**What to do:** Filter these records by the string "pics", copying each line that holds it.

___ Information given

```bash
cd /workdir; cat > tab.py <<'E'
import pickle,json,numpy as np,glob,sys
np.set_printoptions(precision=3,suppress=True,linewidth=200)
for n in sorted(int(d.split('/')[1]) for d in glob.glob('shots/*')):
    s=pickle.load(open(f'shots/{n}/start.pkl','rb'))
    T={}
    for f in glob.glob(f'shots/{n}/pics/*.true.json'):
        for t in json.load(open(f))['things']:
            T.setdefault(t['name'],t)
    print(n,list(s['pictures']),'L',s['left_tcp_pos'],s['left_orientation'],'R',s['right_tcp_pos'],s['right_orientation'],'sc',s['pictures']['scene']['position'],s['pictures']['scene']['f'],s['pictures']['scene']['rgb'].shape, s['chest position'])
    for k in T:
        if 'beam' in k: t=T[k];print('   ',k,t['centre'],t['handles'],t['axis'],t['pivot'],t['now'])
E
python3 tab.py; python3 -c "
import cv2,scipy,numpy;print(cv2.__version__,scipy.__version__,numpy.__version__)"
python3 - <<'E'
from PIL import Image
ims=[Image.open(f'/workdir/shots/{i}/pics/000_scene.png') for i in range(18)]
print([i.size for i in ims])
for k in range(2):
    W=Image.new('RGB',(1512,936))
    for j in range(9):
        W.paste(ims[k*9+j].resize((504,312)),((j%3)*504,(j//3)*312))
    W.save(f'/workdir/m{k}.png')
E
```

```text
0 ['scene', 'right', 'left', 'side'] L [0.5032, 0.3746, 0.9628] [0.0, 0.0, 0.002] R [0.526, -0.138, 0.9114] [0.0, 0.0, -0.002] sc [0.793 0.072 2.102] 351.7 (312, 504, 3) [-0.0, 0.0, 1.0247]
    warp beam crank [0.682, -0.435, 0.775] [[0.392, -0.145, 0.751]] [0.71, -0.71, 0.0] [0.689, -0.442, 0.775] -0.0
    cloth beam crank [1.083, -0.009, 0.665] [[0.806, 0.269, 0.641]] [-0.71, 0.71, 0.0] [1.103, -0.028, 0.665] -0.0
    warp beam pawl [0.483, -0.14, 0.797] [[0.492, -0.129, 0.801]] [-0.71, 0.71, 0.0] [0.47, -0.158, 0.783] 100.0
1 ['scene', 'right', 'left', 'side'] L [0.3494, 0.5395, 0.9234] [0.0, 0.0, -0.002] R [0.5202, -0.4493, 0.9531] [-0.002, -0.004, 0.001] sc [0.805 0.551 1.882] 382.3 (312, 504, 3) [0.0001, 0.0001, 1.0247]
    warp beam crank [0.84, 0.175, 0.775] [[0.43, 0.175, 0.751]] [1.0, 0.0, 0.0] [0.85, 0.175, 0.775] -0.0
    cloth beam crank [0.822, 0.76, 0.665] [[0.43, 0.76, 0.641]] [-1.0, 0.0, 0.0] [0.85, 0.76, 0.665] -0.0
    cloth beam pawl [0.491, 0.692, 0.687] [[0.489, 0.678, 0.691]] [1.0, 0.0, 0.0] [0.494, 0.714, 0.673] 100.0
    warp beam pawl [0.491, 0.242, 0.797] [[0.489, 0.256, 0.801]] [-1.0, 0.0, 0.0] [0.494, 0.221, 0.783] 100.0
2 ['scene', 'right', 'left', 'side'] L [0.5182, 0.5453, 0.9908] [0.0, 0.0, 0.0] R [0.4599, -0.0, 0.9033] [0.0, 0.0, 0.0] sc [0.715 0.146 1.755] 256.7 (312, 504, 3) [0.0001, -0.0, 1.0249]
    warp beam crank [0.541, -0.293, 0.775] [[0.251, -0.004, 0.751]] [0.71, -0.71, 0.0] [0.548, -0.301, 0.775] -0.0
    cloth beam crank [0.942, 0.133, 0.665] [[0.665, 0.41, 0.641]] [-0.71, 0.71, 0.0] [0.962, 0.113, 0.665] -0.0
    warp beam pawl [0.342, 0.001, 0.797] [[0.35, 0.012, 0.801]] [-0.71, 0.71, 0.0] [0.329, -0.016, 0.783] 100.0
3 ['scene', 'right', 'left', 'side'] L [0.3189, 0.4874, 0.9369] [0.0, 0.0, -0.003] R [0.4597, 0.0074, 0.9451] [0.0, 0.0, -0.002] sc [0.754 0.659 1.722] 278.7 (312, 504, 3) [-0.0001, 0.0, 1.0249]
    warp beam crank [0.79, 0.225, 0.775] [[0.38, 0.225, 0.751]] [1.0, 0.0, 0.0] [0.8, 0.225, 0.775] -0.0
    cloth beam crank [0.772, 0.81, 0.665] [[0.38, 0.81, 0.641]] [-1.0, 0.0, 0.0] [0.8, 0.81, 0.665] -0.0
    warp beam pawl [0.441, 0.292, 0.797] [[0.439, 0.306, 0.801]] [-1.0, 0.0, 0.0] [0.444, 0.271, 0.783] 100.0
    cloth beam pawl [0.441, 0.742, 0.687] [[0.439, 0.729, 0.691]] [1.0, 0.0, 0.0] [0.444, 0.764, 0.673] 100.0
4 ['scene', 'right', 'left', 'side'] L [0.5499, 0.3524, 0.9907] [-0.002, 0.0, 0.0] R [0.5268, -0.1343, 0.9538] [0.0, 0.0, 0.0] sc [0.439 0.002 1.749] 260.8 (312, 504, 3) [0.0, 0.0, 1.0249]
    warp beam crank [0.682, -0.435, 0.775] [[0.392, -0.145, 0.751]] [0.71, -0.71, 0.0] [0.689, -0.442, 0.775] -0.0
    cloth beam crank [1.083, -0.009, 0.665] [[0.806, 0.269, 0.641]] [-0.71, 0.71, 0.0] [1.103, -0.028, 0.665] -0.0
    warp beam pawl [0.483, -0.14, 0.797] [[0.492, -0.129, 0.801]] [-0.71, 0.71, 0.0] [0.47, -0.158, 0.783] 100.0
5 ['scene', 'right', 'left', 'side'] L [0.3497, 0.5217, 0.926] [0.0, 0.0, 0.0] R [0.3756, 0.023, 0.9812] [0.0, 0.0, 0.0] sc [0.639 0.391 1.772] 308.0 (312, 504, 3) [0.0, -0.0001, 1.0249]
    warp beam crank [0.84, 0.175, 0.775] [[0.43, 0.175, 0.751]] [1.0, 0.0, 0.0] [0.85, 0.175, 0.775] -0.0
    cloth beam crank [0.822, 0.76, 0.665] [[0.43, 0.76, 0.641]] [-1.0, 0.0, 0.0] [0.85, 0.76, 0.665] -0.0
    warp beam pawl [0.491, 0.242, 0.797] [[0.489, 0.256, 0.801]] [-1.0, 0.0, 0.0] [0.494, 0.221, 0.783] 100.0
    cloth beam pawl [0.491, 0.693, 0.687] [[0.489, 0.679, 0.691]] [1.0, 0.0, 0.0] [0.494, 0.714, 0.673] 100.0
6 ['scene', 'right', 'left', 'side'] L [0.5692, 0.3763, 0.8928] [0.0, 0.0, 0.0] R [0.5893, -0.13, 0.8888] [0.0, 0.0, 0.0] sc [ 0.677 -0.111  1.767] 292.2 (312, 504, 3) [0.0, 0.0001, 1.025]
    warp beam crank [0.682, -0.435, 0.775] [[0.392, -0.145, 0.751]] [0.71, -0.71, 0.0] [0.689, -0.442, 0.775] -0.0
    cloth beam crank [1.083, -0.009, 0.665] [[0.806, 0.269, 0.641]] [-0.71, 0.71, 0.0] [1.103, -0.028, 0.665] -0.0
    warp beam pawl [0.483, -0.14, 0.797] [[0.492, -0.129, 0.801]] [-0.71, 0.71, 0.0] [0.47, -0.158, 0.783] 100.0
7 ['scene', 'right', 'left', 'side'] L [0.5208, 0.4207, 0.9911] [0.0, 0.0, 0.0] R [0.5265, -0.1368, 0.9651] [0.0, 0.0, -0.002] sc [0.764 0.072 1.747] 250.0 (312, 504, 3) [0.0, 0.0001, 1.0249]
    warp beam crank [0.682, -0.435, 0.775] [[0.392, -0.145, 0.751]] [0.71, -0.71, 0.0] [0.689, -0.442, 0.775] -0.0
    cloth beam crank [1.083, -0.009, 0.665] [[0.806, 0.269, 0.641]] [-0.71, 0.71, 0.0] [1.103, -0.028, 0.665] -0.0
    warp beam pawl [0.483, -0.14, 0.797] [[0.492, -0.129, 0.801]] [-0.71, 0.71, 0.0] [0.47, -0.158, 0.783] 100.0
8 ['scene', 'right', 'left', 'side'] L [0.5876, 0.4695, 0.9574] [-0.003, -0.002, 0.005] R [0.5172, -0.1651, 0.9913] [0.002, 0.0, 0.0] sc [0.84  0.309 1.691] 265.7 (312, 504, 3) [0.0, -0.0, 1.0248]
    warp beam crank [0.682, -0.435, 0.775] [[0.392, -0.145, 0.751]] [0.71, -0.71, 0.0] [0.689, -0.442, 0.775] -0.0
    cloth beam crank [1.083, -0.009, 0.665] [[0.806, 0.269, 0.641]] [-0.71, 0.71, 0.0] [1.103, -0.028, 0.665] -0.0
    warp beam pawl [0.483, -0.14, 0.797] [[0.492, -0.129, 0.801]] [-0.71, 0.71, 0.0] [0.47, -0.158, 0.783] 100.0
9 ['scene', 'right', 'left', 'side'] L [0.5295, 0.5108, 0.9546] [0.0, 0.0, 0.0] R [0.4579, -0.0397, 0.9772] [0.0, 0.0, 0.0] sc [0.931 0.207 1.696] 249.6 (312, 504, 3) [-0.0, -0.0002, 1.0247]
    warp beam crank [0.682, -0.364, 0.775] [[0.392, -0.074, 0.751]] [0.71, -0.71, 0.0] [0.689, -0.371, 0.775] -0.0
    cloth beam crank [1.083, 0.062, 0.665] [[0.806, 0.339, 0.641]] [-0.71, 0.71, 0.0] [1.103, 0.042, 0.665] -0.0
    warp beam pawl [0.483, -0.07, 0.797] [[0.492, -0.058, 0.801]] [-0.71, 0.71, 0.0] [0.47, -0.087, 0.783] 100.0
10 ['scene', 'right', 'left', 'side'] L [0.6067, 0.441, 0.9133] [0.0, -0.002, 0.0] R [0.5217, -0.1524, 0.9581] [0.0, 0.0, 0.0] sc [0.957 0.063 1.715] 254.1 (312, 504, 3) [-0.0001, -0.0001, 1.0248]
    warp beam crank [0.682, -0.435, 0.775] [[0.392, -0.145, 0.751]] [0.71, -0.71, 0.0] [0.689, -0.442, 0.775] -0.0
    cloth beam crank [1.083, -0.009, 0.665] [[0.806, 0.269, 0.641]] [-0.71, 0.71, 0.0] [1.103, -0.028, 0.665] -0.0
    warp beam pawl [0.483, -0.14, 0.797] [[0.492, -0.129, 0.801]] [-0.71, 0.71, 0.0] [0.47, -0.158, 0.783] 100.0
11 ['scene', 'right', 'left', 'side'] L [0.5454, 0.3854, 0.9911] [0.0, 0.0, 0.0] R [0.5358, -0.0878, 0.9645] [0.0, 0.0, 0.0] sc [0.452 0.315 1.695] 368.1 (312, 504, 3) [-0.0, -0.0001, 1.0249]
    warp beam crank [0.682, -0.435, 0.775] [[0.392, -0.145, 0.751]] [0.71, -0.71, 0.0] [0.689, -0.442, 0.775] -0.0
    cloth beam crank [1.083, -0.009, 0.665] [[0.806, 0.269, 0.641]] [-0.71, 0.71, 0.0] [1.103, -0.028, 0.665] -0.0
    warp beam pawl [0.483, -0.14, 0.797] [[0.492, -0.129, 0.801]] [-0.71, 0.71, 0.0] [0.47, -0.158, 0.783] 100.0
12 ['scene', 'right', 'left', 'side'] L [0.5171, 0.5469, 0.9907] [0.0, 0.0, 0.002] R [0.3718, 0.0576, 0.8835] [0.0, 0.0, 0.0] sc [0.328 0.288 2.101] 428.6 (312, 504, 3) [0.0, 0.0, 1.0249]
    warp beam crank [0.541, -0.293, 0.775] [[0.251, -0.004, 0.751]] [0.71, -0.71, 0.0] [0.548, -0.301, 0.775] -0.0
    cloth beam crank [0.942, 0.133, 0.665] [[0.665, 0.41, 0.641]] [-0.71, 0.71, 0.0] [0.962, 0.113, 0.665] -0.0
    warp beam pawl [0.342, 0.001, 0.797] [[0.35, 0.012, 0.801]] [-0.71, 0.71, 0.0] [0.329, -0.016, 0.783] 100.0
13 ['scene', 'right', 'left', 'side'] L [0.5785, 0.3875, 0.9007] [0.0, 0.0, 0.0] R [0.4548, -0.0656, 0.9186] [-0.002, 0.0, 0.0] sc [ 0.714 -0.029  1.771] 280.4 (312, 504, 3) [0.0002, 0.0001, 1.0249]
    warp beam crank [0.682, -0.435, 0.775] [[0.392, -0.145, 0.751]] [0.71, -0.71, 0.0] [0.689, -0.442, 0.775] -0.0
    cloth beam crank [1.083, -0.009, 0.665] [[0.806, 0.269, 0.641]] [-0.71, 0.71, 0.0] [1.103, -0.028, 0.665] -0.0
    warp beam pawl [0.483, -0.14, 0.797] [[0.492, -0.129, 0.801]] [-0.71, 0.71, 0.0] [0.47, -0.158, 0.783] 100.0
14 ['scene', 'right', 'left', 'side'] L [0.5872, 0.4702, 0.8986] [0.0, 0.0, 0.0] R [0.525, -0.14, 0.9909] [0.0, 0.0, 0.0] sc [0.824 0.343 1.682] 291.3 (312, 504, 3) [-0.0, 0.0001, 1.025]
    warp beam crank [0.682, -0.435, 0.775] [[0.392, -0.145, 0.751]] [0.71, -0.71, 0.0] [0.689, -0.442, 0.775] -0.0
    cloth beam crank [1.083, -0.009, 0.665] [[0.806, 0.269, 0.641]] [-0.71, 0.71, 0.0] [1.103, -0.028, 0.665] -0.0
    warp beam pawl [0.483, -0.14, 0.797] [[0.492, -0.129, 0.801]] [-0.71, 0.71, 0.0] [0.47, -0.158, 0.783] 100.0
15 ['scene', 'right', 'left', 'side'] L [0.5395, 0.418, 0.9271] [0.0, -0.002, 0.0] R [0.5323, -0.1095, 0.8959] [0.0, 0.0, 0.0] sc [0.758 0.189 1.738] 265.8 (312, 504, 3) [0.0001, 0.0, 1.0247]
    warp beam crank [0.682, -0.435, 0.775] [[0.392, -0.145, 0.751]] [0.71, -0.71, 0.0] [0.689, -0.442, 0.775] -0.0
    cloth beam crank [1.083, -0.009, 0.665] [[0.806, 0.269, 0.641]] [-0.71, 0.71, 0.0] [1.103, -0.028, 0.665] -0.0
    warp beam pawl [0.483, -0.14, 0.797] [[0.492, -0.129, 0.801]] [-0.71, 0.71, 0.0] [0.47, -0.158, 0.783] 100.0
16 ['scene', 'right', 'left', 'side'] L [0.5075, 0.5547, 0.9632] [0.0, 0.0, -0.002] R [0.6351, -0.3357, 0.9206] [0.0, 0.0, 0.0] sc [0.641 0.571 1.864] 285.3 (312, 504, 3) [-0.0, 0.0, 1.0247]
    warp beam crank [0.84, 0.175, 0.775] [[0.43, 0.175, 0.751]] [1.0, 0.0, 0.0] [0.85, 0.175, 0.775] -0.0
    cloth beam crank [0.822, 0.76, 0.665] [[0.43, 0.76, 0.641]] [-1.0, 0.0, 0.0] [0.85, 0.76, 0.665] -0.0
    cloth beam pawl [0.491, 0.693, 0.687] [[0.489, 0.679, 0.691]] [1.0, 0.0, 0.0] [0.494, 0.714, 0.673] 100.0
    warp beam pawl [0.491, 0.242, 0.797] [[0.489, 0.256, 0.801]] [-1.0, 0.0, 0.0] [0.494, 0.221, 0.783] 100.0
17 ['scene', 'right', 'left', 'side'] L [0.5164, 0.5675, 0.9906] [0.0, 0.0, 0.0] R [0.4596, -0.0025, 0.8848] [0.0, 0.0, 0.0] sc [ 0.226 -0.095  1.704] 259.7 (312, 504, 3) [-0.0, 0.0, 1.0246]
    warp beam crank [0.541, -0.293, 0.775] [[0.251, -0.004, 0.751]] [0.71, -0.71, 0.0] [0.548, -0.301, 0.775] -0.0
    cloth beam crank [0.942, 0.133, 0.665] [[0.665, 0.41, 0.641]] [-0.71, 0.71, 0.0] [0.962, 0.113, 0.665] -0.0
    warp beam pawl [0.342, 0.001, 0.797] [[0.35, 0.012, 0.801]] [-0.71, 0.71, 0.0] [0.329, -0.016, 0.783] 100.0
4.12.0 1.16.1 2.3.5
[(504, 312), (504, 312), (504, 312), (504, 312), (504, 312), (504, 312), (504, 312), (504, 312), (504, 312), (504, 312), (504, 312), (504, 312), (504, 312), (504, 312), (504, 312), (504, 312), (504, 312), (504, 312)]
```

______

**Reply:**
    for f in glob.glob(f'shots/{n}/pics/*.true.json'):
ims=[Image.open(f'/workdir/shots/{i}/pics/000_scene.png') for i in range(18)]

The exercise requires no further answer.